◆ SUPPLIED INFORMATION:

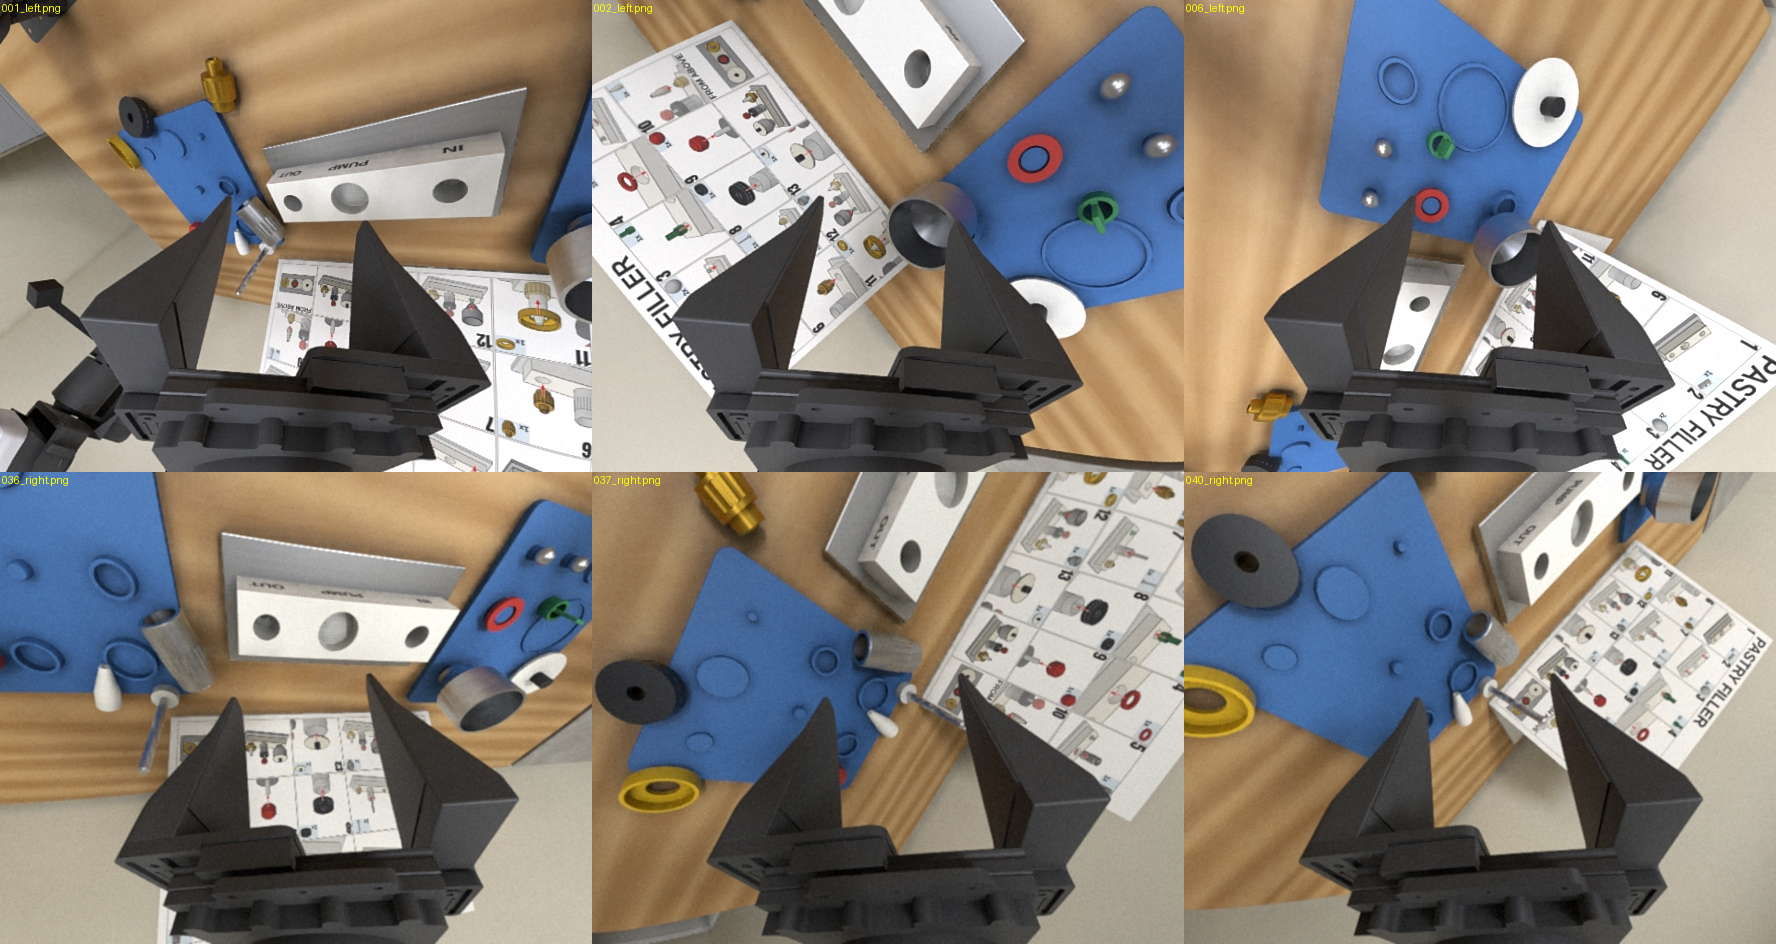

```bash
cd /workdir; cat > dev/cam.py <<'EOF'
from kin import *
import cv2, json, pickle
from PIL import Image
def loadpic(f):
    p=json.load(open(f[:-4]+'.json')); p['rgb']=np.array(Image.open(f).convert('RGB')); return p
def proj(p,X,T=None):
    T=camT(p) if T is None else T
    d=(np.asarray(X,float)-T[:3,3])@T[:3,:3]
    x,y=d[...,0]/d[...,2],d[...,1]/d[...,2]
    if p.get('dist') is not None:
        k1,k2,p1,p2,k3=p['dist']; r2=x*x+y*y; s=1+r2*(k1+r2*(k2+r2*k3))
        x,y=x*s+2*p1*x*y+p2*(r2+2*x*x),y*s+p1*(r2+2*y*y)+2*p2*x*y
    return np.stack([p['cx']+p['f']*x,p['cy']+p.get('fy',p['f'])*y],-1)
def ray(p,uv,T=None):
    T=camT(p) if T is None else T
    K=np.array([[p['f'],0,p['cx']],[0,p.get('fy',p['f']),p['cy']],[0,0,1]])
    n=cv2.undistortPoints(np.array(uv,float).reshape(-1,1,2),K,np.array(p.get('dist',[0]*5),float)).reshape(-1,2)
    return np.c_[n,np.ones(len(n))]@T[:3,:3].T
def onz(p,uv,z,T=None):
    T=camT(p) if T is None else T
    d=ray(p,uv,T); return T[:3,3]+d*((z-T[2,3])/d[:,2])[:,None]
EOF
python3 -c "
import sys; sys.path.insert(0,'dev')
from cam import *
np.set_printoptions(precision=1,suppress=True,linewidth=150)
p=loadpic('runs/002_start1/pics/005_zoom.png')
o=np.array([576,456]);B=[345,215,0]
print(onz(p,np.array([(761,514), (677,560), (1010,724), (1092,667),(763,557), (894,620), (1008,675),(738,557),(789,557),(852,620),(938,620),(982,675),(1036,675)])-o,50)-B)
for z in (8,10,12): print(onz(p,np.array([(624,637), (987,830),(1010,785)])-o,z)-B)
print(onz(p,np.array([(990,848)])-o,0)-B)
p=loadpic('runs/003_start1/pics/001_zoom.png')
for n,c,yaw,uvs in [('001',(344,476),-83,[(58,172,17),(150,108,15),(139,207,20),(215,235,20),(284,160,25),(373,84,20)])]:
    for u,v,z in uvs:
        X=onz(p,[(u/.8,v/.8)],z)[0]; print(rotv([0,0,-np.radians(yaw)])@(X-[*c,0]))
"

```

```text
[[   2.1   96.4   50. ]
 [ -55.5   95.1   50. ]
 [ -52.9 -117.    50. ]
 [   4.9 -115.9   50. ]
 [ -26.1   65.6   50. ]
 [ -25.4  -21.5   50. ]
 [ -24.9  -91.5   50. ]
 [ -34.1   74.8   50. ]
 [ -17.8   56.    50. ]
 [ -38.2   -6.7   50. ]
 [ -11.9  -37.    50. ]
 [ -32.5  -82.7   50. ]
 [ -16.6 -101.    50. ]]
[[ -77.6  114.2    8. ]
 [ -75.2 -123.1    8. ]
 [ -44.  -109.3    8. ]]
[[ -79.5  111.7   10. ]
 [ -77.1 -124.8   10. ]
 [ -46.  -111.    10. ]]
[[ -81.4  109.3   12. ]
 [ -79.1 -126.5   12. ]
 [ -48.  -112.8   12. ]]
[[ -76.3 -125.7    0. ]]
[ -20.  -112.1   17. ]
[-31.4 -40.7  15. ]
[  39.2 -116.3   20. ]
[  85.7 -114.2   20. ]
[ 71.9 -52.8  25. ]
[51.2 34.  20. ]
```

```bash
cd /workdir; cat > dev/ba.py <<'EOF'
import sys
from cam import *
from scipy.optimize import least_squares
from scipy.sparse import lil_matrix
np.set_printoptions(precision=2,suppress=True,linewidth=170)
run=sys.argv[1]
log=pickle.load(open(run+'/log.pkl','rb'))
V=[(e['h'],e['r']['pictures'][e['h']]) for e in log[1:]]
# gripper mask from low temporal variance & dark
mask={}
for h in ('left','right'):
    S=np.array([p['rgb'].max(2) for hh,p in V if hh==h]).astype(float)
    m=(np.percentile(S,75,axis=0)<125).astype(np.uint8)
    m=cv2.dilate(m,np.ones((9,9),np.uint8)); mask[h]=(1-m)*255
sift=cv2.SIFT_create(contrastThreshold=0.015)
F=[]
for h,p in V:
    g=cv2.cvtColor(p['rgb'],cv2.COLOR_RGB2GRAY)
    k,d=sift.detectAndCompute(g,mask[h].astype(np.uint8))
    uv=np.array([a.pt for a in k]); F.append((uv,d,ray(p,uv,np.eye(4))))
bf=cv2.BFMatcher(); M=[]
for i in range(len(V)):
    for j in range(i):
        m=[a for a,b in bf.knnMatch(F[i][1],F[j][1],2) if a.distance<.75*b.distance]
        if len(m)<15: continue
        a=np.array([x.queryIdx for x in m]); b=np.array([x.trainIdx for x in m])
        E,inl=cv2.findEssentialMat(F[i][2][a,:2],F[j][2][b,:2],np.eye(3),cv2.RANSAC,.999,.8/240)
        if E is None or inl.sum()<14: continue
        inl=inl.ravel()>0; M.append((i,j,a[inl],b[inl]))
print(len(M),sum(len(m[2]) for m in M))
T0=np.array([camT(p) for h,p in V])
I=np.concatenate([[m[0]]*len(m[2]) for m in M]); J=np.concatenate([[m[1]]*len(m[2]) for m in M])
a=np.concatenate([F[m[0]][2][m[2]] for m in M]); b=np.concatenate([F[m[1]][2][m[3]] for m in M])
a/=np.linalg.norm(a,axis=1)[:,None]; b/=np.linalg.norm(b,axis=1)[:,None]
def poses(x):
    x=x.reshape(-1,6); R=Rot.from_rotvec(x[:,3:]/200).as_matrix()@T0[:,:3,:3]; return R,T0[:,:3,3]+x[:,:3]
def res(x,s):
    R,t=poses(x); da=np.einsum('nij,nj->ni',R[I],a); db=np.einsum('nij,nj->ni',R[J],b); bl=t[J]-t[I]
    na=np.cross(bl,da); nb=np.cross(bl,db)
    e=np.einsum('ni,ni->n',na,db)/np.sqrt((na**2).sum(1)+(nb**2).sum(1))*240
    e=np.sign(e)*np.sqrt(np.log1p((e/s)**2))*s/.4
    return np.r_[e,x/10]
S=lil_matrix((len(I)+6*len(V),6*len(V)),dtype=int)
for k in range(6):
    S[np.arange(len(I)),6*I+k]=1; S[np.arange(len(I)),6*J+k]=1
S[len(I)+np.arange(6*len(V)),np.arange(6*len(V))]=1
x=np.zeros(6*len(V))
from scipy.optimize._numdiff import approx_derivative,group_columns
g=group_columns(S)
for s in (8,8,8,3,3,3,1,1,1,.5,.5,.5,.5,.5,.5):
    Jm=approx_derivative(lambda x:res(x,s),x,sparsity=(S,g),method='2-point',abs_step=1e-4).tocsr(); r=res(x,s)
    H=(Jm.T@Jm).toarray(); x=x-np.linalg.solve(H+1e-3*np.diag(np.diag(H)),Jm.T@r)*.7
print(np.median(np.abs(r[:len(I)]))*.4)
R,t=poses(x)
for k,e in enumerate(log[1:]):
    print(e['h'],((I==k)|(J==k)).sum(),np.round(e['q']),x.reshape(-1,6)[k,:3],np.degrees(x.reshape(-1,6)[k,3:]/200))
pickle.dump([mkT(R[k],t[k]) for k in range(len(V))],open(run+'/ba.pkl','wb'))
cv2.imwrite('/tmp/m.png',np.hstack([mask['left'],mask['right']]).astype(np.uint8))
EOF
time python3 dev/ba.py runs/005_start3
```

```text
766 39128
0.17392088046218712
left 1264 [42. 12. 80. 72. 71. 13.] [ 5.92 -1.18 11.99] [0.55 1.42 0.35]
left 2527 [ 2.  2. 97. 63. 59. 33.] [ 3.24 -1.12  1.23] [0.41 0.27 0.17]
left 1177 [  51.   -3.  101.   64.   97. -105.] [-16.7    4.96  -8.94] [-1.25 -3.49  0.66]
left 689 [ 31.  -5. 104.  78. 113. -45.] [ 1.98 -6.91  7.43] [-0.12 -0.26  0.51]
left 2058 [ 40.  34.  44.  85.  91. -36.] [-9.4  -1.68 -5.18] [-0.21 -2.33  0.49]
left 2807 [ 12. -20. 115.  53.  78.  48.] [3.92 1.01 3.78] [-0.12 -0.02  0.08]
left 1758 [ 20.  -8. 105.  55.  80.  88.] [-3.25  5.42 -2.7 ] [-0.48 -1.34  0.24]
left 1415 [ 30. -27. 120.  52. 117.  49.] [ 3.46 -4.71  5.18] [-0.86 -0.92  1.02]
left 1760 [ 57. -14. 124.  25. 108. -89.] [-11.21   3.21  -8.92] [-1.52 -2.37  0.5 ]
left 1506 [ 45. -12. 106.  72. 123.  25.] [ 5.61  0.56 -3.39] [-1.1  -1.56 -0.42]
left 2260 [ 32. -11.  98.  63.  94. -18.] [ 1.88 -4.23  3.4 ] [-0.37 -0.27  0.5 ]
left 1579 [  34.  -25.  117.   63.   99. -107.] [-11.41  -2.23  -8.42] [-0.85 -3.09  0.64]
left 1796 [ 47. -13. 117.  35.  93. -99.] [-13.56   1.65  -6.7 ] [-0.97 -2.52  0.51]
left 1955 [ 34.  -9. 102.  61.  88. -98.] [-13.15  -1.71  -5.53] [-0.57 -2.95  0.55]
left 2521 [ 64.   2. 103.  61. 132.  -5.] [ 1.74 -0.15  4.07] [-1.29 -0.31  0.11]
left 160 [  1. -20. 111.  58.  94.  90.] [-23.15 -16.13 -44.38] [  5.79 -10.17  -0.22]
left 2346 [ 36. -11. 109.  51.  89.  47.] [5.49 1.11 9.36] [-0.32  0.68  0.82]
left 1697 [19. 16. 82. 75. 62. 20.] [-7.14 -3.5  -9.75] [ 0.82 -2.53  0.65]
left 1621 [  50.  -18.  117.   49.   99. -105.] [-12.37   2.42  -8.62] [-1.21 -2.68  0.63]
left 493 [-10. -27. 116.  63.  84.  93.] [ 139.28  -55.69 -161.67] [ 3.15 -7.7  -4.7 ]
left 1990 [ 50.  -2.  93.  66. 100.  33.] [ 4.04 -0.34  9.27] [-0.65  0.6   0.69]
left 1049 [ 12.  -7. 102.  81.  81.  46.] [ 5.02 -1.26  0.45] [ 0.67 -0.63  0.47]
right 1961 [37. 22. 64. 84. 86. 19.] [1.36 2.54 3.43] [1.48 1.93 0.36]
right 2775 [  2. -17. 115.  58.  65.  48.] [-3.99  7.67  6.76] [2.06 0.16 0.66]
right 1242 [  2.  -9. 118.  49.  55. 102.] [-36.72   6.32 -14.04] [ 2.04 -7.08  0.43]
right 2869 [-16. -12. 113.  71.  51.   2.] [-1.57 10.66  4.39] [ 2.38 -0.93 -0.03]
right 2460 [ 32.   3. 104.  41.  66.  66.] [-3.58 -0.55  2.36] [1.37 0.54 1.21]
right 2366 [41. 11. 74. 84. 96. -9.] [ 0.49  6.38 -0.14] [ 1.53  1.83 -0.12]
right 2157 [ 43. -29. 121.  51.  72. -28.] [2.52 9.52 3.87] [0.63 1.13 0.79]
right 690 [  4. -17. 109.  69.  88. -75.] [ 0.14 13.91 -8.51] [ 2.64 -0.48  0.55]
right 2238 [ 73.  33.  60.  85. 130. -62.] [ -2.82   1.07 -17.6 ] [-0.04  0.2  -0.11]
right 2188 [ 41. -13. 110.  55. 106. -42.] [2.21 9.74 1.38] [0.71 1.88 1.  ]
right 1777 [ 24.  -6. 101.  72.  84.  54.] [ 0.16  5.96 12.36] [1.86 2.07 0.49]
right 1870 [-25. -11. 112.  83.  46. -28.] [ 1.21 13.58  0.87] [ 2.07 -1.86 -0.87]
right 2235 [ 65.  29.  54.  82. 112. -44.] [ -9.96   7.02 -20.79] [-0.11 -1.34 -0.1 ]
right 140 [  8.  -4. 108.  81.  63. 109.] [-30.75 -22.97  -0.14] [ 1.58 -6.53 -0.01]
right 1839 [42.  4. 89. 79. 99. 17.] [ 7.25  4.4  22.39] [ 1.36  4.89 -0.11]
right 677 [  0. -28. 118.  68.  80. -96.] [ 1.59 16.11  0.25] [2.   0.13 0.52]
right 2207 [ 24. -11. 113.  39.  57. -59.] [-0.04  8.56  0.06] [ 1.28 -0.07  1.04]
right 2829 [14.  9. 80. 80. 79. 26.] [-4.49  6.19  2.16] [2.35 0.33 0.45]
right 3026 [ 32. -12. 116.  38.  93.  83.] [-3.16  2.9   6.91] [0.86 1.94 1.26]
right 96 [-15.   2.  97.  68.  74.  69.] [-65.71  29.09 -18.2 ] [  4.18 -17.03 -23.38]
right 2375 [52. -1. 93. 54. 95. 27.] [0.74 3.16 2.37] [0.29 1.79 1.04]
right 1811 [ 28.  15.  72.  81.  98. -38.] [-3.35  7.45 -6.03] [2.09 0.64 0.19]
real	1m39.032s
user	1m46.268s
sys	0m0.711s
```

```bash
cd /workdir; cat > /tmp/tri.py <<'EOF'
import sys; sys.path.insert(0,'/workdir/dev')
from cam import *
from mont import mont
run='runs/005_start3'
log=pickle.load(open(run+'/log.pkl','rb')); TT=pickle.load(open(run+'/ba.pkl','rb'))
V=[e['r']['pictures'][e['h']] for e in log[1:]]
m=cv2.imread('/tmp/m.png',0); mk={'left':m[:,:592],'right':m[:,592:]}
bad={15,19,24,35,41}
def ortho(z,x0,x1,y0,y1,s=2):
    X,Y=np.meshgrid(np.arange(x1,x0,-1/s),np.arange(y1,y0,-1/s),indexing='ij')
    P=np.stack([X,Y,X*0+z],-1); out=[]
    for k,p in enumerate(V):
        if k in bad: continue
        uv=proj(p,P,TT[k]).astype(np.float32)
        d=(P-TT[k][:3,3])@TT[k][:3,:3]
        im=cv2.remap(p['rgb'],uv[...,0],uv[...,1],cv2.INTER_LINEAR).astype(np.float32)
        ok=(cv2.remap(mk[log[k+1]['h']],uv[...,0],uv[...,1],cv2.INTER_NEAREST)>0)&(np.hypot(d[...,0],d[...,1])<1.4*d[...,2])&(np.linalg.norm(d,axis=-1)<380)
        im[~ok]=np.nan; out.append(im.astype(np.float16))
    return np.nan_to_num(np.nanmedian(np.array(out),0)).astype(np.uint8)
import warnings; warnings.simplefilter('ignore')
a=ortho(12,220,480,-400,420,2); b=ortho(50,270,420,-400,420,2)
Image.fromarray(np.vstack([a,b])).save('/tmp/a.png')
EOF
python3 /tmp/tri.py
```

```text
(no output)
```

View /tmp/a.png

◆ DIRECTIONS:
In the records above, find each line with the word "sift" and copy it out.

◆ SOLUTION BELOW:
sift=cv2.SIFT_create(contrastThreshold=0.015)
    k,d=sift.detectAndCompute(g,mask[h].astype(np.uint8))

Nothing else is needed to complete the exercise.